A significant reduction of BP was obtained after 2 months treatment with both drugs, indicating beneficial effects of these drugs in the treatment of BP in patients with MS. Although both drug classes are highly effective in lowering BP in patients with essential hypertension,21-23 their comparative antihypertensive effectiveness are uncertain in patients with metabolic syndrome.24 The association between BMI and BP have been demonstrated,25 and there is evidence to suggest that obesity is a casual factor in the development of hypertension in obese individuals.26 Accordingly, the beneficial effect of losartan and enalapril on BP reported in the present study may be related mostly to their effects on RAAS, and partly on body weight, BMI and WC.

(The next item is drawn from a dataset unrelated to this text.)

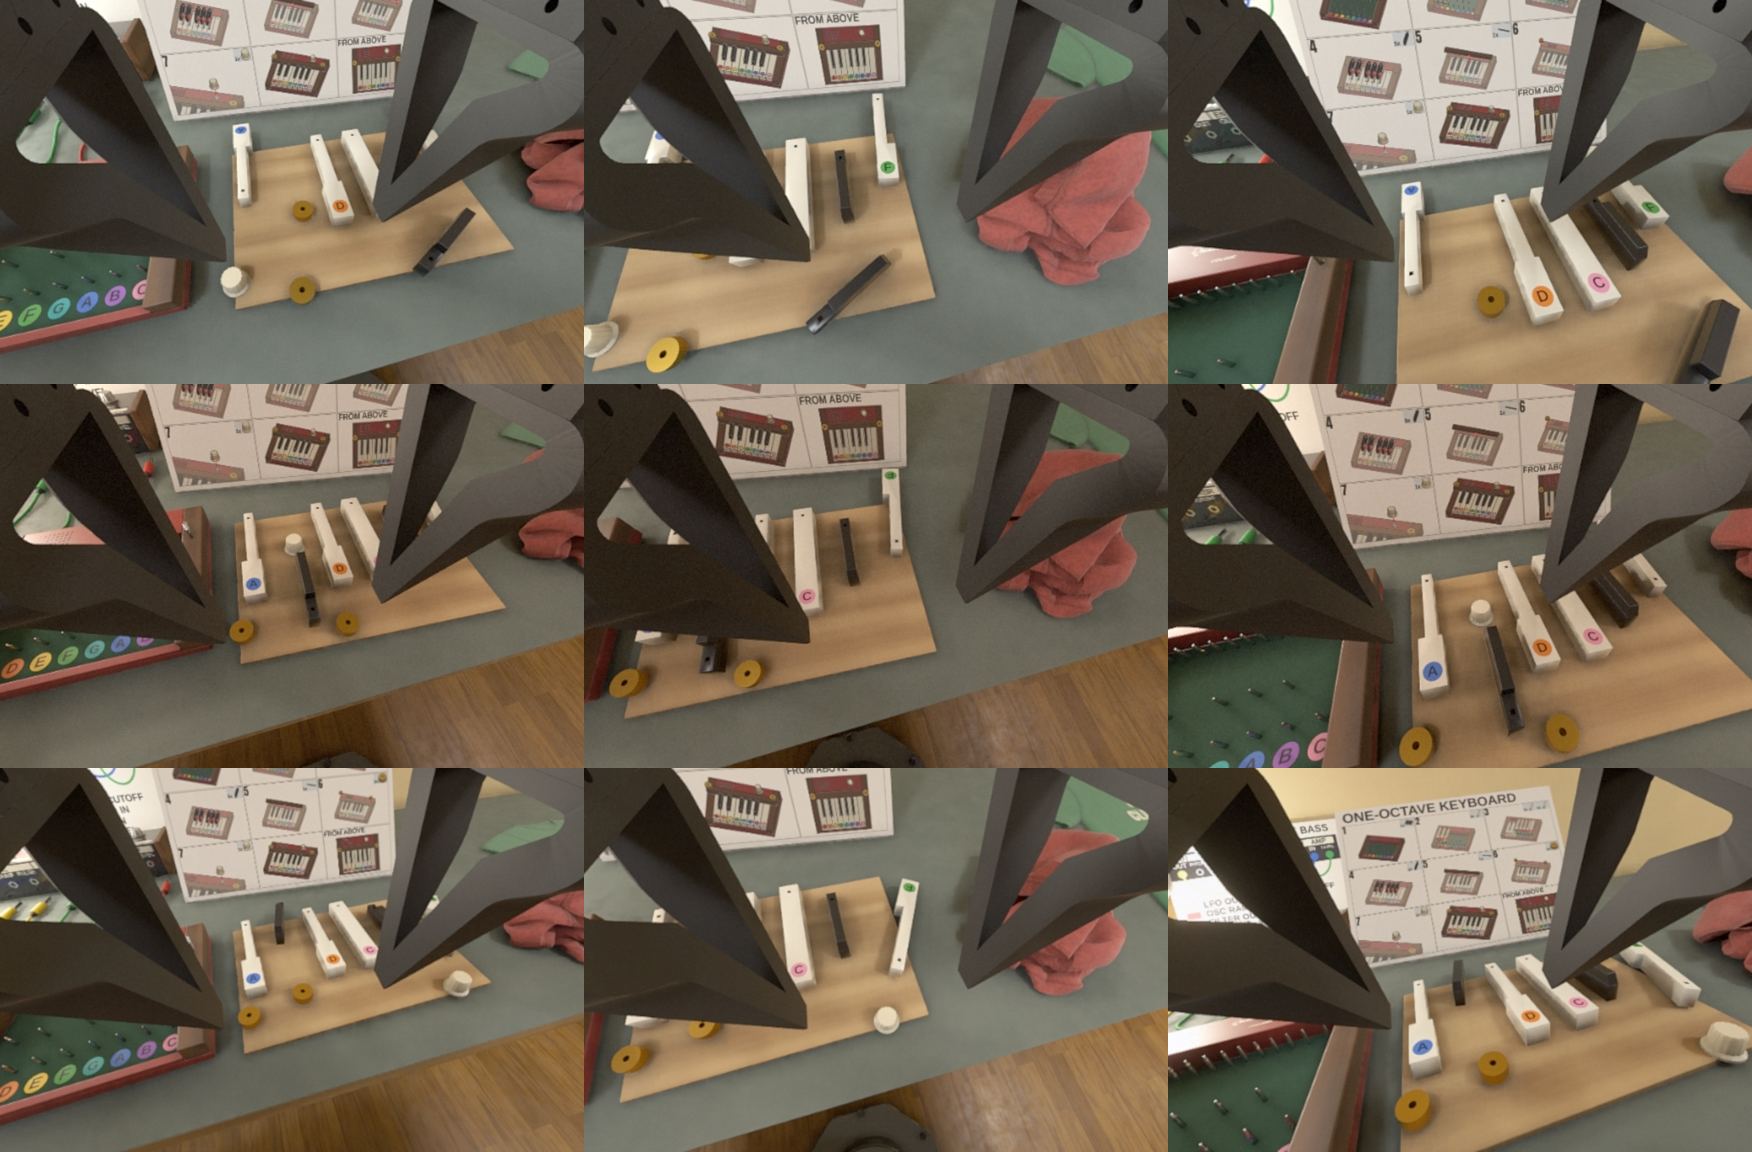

The present study demonstrates the beneficial effects of losartan and enalapril on FSG. The patients in the present study were hypertensive; having FSG concentration of ≥110 mg/dl. ACE inhibitors and Ang IIR antagonists may exert beneficial effects on glycemic control through a variety of mechanisms related to the inhibition of the angiotensin II, which activates the sympathetic nervous system resulting in the impairment of insulin secretion and peripheral glucose uptake. Angiotensin II also impairs pancreatic blood flow and enhances insulin resistance.27 The findings from recent clinical trials support the hypothesis that suppression of RAAS, either by inhibition of ACE or blockade of the AngT1R, substantially lowers the risk of type 2 diabetes.28-31
Regarding the effects of losartan and enalapril therapy on triglycerides and HDL-cholesterol; there were no significant effects observed on triglycerides after treatment with losartan or enalapril, and a significant elevation of HDL-Cholesterol was obtained only after therapy with losartan. The effect of losartan on HDL-cholesterol was in agreement with other reports, which also revealed beneficial effects of losartan on HDL-cholesterol levels.32,33
Conclusion
Losartan and enalapril can reduce the markers of MS and may be regarded as useful antihypertensive agents for the treatment of hypertensive patients having markers of metabolic syndrome.
Acknowledgements
The authors reported no conflict of interest and no funding was received on this work.